Chris Selley: Sidewalk's 'smart city' could've succeeded somewhere normal. But this is Toronto

By Chris Selley, Ottawa Citizen, May 7, 2020

Twelve acres. Roughly six Canadian football fields. That’s how much of Toronto’s prime waterfront real estate Sidewalk Labs — Alphabet Inc.’s (i.e., Google’s) urban-innovation arm — was at least theoretically planning to develop before walking away on Thursday, citing economic uncertainties born of the COVID-19 pandemic.

Quayside, as it’s called, is a tiny chunk of a sprawling, 750-acre parcel of post-industrial moonscape surrounding the mouth of the Don River. Waterfront Toronto — an arm’s-length agency formed by the municipal, provincial and federal government — wants to turn Quayside into an innovative mixed-use neighbourhood and, in 2017, Sidewalk won a (fairly perfunctory) contest to make it happen. (Andrew MacLeod, president and CEO of Postmedia, parent company of the National Post, joined Waterfront Toronto’s board in 2019.)

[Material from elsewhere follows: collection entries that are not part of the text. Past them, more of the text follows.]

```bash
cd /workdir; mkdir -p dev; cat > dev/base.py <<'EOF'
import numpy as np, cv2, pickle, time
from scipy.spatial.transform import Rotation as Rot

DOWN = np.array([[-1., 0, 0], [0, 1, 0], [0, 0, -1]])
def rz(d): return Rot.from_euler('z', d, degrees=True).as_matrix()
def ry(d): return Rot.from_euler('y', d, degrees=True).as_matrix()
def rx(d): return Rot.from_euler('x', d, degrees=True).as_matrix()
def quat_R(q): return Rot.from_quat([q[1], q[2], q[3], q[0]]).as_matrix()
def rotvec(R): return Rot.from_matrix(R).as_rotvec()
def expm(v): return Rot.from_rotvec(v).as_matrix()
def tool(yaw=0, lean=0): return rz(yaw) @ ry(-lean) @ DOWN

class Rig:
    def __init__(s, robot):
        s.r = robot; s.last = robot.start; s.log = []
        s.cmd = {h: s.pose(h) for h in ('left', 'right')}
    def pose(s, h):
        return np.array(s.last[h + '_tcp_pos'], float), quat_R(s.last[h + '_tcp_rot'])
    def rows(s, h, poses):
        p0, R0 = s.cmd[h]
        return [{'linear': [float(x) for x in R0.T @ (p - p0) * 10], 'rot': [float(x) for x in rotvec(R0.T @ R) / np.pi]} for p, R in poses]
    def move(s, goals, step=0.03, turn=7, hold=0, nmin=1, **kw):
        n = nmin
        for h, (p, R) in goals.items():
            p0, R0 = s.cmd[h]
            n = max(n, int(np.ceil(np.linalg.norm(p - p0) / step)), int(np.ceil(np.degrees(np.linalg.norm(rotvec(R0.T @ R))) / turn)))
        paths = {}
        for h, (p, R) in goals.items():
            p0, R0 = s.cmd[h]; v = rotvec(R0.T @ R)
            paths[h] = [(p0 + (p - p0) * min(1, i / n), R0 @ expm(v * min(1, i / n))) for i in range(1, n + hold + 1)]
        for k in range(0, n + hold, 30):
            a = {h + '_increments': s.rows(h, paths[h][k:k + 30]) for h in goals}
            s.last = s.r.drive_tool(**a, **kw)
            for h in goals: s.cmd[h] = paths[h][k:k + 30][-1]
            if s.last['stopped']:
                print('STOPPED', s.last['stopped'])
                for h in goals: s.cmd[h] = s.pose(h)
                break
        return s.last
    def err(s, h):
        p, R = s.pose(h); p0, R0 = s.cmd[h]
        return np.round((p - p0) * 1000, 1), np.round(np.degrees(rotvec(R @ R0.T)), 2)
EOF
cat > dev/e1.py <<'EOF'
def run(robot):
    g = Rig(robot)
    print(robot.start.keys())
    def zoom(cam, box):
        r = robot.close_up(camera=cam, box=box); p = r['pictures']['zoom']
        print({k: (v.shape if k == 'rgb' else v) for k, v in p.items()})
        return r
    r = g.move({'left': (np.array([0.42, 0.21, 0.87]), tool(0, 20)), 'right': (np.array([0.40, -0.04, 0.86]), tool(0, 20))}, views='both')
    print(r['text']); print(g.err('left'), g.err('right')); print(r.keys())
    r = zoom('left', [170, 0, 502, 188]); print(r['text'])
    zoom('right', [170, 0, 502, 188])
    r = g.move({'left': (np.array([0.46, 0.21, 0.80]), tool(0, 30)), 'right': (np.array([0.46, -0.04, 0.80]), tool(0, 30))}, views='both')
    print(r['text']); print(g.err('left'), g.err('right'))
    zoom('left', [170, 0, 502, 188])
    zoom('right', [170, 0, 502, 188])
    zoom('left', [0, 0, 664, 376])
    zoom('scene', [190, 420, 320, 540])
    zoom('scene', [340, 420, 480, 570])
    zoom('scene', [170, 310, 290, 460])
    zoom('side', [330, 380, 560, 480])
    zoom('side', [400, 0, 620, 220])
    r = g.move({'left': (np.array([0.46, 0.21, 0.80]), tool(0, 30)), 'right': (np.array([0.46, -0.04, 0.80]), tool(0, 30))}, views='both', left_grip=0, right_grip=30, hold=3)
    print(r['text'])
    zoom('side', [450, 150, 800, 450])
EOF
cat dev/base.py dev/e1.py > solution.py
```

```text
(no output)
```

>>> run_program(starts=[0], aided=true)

Sidewalk clearly had its eyes on developing more than that tiny chunk. But if its near-utopian vision had been borne out, that would have been no bad thing. This neighbourhood would privilege active transportation, with wide sidewalks and heated bike lanes and adaptive traffic signals that give slower pedestrians more time, and no street parking. There would be demand-based pricing for road usage. An automated underground freight-delivery system would cut down on the need for delivery trucks. “Modular pavement” would allow quick, non-labour-intensive repairs, reconfigurations and access to utilities.

It would be a mixed-income and family-friendly community: 20 per cent low-income and 20 per cent middle-income, with 40 per cent of units two-bedrooms or larger. It would be fantastically energy-efficient. It would discourage waste production using “pay-as-you-throw chutes” leading to pneumatic tubes that would rocket your trash, recycling and organic waste to the proper facilities.